Algumas pessoas argumentam que as áreas queimadas são pequenas em relação à Amazônia e, portanto, dificilmente afetariam a sua biodiversidade; mas agora a ciência deu um grande passo e quantificou a fração das espécies que podem ser extintas

Fernando Reinach*, O Estado de S.Paulo

02 de outubro de 2021 | 05h00

Que o fogo mata muitos animais e vegetais ninguém duvida. Basta ver as fotos das áreas queimadas com macacos, répteis e árvores carbonizadas. A questão é saber se a extensão das áreas queimadas na Amazônia é suficiente para colocar em risco a existência de muitas espécies, levar à extinção espécies ameaçadas e provocar o colapso do ecossistema.

Algumas pessoas argumentam que as áreas queimadas são pequenas em relação à Amazônia e, portanto, dificilmente afetariam a sua biodiversidade. Outros discordam.

Como medir diretamente a influência do fogo e do desmatamento é muito difícil, ambos os lados da discussão baseavam seus argumentos em levantamentos parciais ou exemplos de espécies extintas. Mas agora a ciência deu um grande passo e quantificou a fração das espécies que podem ser extintas com as queimadas que já ocorreram na Amazônia.

A sobrevivência de uma espécie depende principalmente da preservação dos ambientes em que ela vive. Caso a área que ela ocupa seja muito extensa (como os pernilongos, que ocupam quase todo o continente) a sobrevivência da espécie vai ser pouco afetada se dedetizarmos nossas casas ou se uma grande área de floresta for destruída.

Agora, se uma espécie existir em uma área pequena (como o mico-leão), um pequeno incêndio pode, sim, levá-la à extinção. Assim, para saber qual o risco de queimadas ou desmatamentos provocarem a extinção de seres vivos é necessário saber a distribuição geográfica das espécies (a extensão e a localização da área em que ela vive) e como os incêndios ou desmatamentos afetam essa área.

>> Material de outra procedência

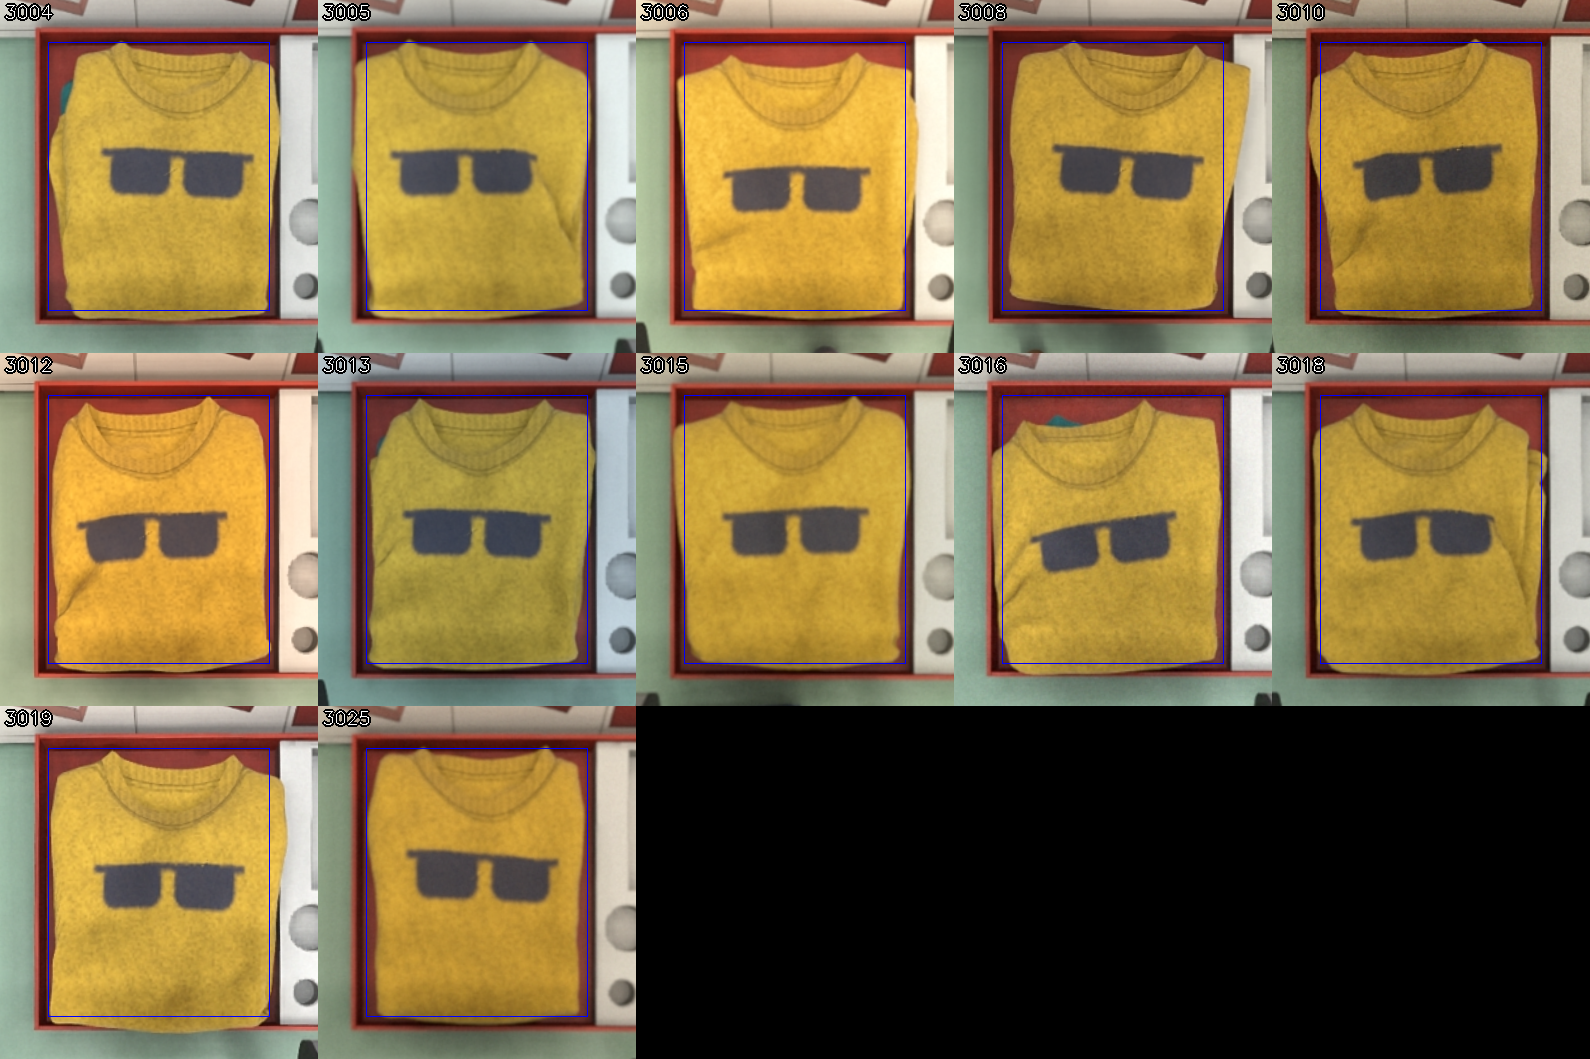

A novidade é que os cientistas conseguiram medir esses dois parâmetros. Uma colaboração entre centenas de cientistas conseguiu determinar a distribuição geográfica de 11.514 espécies de plantas e 3.079 espécies de animais em todo o bioma Amazônia (incluindo os países vizinhos ao Brasil). Além disso, usando fotos tiradas pelos satélites do sistema Modis durante quase 20 anos de toda a Região Amazônica (entre 2001 e 2019), os cientistas puderam estimar toda a área já queimada na região.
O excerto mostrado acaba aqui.